Schools make Veterans Day donations
Helping a sick or wounded soldier overseas may be as easy as looking under your bathroom sink.
Students and faculty in the Basehor-Linwood school district have been collecting toiletry items for hospitalized soldiers as a part of Mission Together Lending Comfort. Amy Stroud, secretary at the Sixth Grade Center, launched the effort in the district last month after her husband Maj. Shawn Stroud sent an e-mail from Baghdad expressing need.
"I just put it out to the different schools," Stroud said. "I thought it might be a good service project for Veterans Day to show them we care about them."
Maj. Stroud began his year deployment to Iraq in August.

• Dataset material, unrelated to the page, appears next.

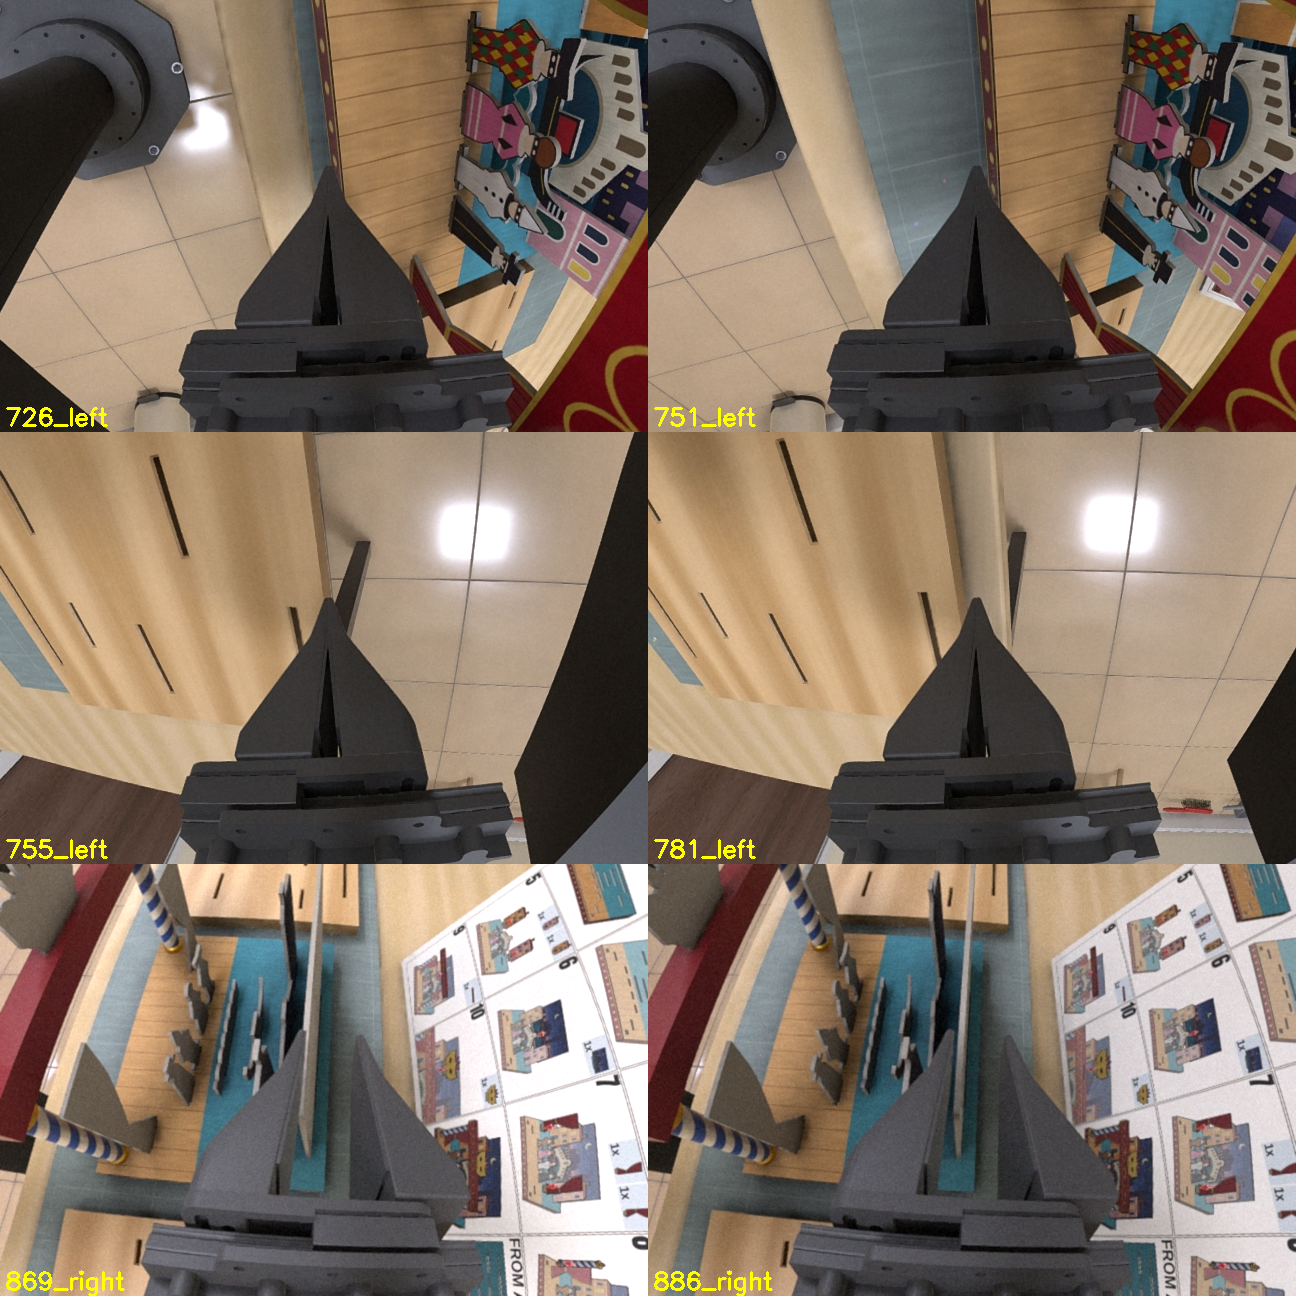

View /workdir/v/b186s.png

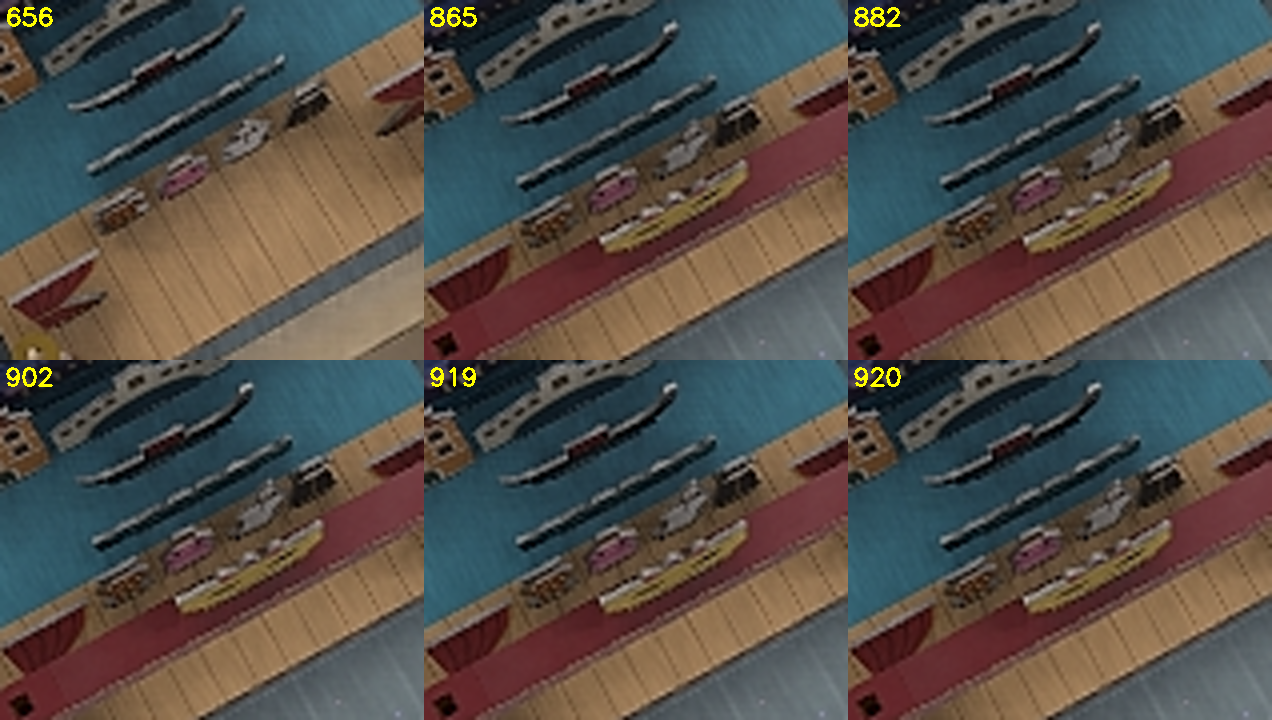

Since then, as a public affairs officer, he has been broadcast from Baghdad on The Johnny Dare Morning Show on 98.9, to tell people in the Kansas City area what is really going on overseas.
His e-mail said that while the soldiers are receiving great care at the 28th Combat Surgical Hospital in Baghdad, it is difficult to get many basic items such as toothbrushes, toothpaste, soap, deodorant and shampoo and the hospital is in short supply.
"I realize there are many worthy causes, but this is one cause that has a direct impact on the morale and personal hygiene of your service members," Stroud said in the e-mail.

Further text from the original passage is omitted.